2022 nonfiction book written by Laura Bates

Fix the System, Not the Women is a 2022 book by British feminist writer and activist Laura Bates. It critically examines systemic gender inequality across five key societal institutions—education, politics, media, policing, and criminal justice—and calls for structural reforms to address these issues rather than placing the burden on women to adapt.

==Overview==
Laura Bates argues that societal structures perpetuate gender-based injustices by failing to accommodate women equitably. The book explores how entrenched biases in institutions contribute to discrimination and violence against women. Bates combines personal anecdotes, real-life stories from contributors to her Everyday Sexism Project, and statistical evidence to highlight these systemic failures.

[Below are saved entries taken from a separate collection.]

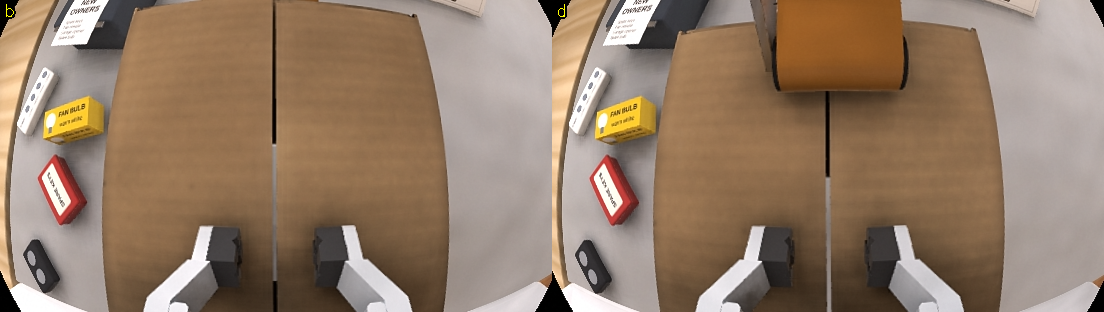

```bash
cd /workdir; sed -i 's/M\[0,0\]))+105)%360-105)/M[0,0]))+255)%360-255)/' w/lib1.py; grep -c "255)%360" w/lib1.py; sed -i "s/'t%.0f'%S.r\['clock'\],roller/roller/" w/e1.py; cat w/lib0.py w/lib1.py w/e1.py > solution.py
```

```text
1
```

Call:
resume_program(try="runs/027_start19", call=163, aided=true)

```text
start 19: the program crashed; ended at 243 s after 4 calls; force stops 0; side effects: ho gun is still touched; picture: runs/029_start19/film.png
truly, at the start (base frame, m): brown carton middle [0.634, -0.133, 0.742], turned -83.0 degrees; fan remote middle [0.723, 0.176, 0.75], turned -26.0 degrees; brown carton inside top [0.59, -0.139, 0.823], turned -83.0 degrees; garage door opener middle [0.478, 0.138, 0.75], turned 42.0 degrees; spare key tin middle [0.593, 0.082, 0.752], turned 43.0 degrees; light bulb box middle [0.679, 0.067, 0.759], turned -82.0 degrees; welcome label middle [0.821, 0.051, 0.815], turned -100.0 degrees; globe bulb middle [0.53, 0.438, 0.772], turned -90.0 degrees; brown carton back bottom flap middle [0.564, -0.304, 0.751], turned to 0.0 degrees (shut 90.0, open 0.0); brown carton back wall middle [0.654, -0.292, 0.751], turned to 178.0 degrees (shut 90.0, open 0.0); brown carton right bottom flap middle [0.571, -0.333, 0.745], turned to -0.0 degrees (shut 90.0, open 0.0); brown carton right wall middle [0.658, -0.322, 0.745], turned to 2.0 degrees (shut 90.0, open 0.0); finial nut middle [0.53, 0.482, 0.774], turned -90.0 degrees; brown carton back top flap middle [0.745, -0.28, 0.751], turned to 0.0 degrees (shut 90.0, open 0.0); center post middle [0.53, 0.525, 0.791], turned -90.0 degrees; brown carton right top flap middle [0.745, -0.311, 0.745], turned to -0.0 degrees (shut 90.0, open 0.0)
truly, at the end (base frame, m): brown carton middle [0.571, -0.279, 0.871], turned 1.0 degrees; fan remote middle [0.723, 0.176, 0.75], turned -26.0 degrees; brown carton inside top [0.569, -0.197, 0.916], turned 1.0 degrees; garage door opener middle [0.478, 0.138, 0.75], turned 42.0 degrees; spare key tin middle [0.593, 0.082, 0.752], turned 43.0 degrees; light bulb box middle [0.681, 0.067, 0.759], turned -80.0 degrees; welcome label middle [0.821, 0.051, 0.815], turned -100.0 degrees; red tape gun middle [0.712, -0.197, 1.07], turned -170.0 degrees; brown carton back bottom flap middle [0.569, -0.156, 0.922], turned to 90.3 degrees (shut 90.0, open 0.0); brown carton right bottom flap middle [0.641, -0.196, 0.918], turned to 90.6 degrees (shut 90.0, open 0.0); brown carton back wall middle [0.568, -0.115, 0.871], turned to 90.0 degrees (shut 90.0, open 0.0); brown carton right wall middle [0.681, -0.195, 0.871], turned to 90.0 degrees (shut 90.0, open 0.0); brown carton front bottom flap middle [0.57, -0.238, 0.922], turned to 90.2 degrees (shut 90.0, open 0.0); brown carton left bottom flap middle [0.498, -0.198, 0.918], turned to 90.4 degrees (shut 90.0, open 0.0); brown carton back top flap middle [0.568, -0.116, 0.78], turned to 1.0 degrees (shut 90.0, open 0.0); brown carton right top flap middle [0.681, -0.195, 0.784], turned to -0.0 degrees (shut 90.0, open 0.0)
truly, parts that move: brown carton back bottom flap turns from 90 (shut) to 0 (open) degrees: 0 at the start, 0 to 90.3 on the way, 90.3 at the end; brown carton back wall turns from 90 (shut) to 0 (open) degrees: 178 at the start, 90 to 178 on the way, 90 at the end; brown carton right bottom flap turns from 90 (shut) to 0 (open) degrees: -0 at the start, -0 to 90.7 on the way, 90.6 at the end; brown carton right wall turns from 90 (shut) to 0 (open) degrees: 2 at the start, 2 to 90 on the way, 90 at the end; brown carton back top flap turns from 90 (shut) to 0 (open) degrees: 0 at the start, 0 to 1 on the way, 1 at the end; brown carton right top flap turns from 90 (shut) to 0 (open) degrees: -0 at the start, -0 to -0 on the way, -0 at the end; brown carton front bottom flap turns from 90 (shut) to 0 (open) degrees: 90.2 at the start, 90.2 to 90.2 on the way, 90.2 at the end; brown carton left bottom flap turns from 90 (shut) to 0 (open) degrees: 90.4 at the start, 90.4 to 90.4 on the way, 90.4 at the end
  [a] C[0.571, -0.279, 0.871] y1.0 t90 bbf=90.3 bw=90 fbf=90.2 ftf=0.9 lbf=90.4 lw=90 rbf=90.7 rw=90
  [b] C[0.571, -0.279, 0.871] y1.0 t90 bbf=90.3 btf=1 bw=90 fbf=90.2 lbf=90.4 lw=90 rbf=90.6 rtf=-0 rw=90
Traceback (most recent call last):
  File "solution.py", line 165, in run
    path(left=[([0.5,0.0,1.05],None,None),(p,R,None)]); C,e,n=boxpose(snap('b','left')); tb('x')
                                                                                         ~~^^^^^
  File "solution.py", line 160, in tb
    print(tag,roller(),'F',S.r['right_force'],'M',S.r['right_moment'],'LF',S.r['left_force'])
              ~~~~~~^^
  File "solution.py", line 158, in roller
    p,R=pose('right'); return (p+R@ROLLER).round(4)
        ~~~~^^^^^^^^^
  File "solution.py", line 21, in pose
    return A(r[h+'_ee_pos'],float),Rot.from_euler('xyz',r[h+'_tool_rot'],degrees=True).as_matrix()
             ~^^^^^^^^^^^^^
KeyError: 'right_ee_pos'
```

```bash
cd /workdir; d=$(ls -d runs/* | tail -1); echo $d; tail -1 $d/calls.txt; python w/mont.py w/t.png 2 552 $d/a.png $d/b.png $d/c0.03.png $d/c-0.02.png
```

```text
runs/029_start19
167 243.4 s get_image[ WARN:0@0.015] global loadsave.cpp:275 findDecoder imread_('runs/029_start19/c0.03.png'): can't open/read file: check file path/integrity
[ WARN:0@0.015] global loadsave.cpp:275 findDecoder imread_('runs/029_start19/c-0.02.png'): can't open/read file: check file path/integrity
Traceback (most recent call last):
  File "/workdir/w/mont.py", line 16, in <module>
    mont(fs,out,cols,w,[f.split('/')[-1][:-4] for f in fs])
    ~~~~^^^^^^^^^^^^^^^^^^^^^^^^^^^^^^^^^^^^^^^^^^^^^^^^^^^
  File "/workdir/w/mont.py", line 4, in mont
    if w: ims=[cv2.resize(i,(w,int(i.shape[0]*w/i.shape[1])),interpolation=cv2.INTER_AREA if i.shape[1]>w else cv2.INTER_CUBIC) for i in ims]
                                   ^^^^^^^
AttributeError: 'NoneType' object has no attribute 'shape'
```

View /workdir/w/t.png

Bates critiques systemic sexism in education, politics, media, policing, and criminal justice. She illustrates how these institutions fail to protect or empower women, often exacerbating inequality. The book challenges societal tendencies to blame women for their own victimization—whether for walking home alone or not demanding equal opportunities—and emphasizes the need for systemic accountability. Bates also addresses how gender inequality intersects with other forms of discrimination, such as race and class.

==Critical reception==
The Observer described it as "an astute and persuasive page-turner", while the Sunday Times called it "powerful" in summarizing the injustices women face. Dr. Pragya Agarwal highlighted its optimism and urgency, describing it as "a blistering manifesto for change".